What does this mean?  While they are at the Convention Center, the unaccompanied teenage girls will have a safe place to sleep, shower, change clothes, play, learn English, talk by telephone to their families, be exposed to American ways, and be taken care of – as any child should.

And what about Mimi Pollack?  In 2019, when migrant families with no idea how to proceed were being dropped off by Border Patrol at the Greyhound Bus Station, Mimi and her friend Paula Sasso started the Bus Station Project.   On their own volition, they met the refugees at the bus station, helped them purchase tickets to their destinations, provided them with maps and instructions how to get where they are going, and gifted them with food for the trip and stuffed animals to amuse the children.  They continued the project until Jewish Family Service mounted the much larger effort which continues today with refugee families living in four hotels and receiving food, clothing, and transportation assistance from volunteers and staff members at a JFS staging area.
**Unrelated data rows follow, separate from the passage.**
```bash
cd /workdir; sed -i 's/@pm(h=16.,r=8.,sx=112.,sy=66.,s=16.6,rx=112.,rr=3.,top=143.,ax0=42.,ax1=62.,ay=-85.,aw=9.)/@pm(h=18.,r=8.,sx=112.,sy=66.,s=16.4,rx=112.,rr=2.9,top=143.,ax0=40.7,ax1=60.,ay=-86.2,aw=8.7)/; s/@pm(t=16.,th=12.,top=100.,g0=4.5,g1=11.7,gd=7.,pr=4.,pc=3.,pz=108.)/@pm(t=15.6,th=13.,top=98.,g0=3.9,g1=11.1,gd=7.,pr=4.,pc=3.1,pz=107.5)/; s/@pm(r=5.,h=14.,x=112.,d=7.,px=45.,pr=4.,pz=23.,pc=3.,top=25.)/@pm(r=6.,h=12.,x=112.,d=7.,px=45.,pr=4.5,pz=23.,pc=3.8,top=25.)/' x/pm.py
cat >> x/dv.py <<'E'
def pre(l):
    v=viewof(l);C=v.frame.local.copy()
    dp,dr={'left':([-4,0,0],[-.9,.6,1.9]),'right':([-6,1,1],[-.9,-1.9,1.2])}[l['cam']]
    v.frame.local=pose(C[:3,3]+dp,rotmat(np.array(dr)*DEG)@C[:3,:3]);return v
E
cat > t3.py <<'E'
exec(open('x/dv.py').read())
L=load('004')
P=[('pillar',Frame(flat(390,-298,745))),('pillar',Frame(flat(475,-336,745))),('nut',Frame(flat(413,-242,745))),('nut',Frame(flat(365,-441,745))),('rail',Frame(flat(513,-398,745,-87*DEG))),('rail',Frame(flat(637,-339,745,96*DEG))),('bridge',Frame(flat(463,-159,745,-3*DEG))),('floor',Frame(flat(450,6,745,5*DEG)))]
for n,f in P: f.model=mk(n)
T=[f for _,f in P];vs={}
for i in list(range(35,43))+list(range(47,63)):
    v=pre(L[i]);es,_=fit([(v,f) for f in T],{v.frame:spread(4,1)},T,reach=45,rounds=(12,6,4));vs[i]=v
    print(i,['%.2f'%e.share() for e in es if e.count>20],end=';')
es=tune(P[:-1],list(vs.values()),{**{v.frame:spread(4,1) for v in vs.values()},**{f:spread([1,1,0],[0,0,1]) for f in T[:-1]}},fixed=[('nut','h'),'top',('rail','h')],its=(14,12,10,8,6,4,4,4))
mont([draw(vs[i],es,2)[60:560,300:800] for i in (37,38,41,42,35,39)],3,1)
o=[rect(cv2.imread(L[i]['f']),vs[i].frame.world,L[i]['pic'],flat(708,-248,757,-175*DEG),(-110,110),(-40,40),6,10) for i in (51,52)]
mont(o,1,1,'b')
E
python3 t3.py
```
Now Pollack, a retired ESL instructor who speaks both Spanish and French, is collecting donations of stuffed animals for unaccompanied migrant children.  She doesn’t want cash donations, only stuffed animals, and if you email her at mimi.pollack@sdjewishworld.com, she will arrange to pick up those toy animals and present them to both unaccompanied and accompanied child migrants, who during this  confusing, even scary time of their lives,  just might need something to cuddle.